Pasear por los barrios de nuestras ciudades es pasear entre cadáveres de proyectos fracasados. Cada escaparate vacío, cada cartel de se alquila o se vende, esconde la historia de una decepción. La crisis es buena excusa, pero insuficiente. No todos los negocios han caído. Ahí están los súper, los chinos, los ikeas, los restaurantes de comida rápida. Alguien con más sentido de lo esotérico descifraría en el óxido de estos yermos escaparates los secretos del éxito.
A principios de los ochenta la escritora Doris Lessing quiso averiguarlo. E hizo un experimento. Envió bajo seudónimo dos novelas a sus editores de toda la vida, y se las echaron para atrás. Mal que bien, consiguió publicarlas en otras editoriales, pero las novelas recibieron unas críticas mediocres y unas mediocres ventas. Lo único positivo, una carta que le envió una amiga, escritora también, con más de setenta novelas a sus espaldas y con millones de ejemplares vendidos en todo el mundo. También ella un día se preguntó si lo que en verdad atraía a sus lectores eran sus historias o sencillamente acudían a las librerías por la inercia del nombre. Y para comprobarlo envió a su editor una novela bajo seudónimo. El editor no le contestó aquello de “¿y no ha pensado usted en el suicidio?”, pero casi. Lejos de desesperarse, se la volvió a enviar al editor, sin cambiar ni el título, solo que esta vez llevaba su famoso nombre en la portada. A los pocos días recibió una carta desbordante en elogios. La novela se publicó y añadió un nuevo éxito a su colección de éxitos. Ambas mujeres llegaron a la misma conclusión: nada tiene tanto éxito como el éxito, nada atrae tanto como un nombre rutilante.
Lo difícil, claro, es llegar a ese nombre. Y entre los países pasa como con los individuos. Y, quien dice países, dice comunidades autónomas. Cataluña, por ejemplo, está ahora en modo Lessing, preguntándose si el éxito es herencia o merecido. Lo nuestro es otra cosa. Siempre a la espera de un reconocimiento exterior que te ponga en prestigio. Es lo que yo llamaría vivir bajo el síndrome Nicolás, ese trastorno que hace creer al que lo padece que posar junto a gente de mérito te hace partícipe de alguna grandeza. La película extremeña El mal del arriero es candidata a ocho Goyas. Algo extraordinario. Da la sensación, sin embargo, de que nuestra mayor proeza es conseguir que durante una noche un director de cine americano toque el clarinete en una de nuestras ciudades.

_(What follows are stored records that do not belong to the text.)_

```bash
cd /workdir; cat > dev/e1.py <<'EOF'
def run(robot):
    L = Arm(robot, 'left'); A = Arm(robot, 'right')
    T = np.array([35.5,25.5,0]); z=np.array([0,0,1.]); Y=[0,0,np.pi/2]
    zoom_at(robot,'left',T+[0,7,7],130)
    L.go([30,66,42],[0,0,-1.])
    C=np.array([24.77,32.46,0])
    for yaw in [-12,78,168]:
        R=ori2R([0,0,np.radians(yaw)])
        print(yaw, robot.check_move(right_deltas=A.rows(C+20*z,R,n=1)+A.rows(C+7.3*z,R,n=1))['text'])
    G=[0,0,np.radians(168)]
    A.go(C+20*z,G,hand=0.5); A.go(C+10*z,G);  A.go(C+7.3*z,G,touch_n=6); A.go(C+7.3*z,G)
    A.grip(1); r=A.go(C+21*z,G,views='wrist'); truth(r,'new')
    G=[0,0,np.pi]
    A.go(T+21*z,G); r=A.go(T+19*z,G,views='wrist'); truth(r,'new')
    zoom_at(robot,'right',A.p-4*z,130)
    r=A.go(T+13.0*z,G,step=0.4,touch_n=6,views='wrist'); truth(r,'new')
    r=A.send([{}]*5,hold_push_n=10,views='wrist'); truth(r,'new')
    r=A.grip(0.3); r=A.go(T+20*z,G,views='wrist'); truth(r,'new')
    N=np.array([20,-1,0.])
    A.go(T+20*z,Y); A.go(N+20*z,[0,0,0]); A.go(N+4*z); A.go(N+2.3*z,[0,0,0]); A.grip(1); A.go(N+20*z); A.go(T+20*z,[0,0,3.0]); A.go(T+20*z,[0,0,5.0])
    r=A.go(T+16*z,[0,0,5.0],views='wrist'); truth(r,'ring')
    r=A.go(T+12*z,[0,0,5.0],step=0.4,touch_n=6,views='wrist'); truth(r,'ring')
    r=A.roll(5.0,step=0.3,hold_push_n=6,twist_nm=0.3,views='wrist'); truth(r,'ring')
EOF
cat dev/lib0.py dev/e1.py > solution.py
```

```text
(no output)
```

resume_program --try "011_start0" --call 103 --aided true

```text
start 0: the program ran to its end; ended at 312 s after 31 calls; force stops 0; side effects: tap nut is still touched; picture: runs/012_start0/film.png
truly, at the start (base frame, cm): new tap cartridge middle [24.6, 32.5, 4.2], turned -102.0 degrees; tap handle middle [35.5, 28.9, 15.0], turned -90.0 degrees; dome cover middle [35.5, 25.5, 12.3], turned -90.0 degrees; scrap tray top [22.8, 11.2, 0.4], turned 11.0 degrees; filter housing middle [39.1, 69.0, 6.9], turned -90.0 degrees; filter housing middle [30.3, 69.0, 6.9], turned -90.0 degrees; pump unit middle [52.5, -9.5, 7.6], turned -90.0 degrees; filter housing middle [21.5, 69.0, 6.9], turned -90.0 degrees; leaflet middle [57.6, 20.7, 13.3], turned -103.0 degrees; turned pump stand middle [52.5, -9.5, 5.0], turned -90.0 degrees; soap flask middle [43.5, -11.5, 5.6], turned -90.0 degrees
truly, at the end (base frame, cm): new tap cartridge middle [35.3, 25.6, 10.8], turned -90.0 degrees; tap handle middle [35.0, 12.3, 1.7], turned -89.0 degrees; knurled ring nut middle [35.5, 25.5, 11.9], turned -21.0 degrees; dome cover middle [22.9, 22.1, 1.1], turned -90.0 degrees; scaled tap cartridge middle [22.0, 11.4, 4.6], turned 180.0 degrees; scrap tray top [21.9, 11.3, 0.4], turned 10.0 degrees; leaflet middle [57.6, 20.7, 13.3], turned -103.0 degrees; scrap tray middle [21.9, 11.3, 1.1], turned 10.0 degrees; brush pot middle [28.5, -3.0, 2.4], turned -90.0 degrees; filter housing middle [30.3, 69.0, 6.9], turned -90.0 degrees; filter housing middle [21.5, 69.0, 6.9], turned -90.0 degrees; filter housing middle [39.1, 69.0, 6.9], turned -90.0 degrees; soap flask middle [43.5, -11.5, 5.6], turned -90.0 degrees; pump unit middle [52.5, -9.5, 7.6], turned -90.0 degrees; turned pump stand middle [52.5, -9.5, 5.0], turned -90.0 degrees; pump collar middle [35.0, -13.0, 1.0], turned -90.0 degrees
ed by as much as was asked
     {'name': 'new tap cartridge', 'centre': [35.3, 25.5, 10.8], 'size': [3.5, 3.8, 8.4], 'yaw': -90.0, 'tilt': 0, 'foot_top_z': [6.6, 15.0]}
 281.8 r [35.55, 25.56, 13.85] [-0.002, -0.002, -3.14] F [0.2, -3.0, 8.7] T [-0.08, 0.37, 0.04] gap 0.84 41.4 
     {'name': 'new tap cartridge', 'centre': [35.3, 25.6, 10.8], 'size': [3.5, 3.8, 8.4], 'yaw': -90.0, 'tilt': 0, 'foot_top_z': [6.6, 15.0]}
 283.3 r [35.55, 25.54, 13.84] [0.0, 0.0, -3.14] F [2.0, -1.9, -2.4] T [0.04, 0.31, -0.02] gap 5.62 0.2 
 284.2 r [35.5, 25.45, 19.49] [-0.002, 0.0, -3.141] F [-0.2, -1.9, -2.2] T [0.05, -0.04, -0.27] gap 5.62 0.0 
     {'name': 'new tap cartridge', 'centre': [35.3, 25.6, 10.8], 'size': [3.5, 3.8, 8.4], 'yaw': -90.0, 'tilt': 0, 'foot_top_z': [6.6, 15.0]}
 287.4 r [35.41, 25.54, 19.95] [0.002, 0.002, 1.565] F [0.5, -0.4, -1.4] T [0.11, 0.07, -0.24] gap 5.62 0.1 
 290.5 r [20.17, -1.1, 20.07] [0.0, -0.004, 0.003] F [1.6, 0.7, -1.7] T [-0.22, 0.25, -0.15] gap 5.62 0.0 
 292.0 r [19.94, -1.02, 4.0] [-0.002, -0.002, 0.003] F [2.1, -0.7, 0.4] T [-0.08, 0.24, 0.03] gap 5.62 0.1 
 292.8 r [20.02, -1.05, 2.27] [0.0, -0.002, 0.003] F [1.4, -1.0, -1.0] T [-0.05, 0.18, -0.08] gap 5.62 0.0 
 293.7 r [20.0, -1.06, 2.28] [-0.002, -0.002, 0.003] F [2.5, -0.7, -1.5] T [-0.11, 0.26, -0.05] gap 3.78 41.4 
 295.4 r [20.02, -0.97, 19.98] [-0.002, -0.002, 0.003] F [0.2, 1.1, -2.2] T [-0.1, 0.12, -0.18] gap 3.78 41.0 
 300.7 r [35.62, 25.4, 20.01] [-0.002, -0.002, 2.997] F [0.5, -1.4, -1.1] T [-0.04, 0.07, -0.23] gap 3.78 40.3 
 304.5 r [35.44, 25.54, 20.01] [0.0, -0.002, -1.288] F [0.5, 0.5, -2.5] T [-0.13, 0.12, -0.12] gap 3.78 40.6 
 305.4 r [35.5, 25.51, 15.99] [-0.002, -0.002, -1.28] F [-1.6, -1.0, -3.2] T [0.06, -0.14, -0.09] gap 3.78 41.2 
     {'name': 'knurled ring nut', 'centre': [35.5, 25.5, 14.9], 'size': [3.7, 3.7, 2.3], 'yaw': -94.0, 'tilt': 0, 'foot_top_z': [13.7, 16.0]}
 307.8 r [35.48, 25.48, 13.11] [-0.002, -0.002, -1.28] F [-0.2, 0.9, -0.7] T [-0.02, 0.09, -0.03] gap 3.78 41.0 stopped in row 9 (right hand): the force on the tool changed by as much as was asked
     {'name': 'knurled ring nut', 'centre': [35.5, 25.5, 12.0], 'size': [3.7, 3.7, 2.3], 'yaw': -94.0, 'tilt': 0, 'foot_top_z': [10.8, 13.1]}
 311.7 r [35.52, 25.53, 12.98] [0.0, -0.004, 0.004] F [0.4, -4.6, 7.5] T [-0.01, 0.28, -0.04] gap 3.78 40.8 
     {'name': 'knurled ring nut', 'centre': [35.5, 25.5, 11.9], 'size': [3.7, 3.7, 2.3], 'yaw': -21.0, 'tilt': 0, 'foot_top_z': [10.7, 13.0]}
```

Alguna ligazón tendrá este sentimiento con esos escaparates vacíos. No sé si será el espíritu navideño, pero me da que si acercas el oído a esos cristales escuchas un lamento: corred a los grandes almacenes, pasad de esos bares de barrio, del hortelano del barrio, de las pequeñas librerías, de las tiendas familiares, brindad con cavas y vinos exóticos, pasad de vuestros músicos, de vuestros artistas, marchaos de vacaciones a lejanas ciudades con barrios y con nombres rutilantes. Pero, a vuestro regreso, no olvidéis traeros una maleta bien grande. De esas de emigrar. Vuestros hijos van a necesitarla.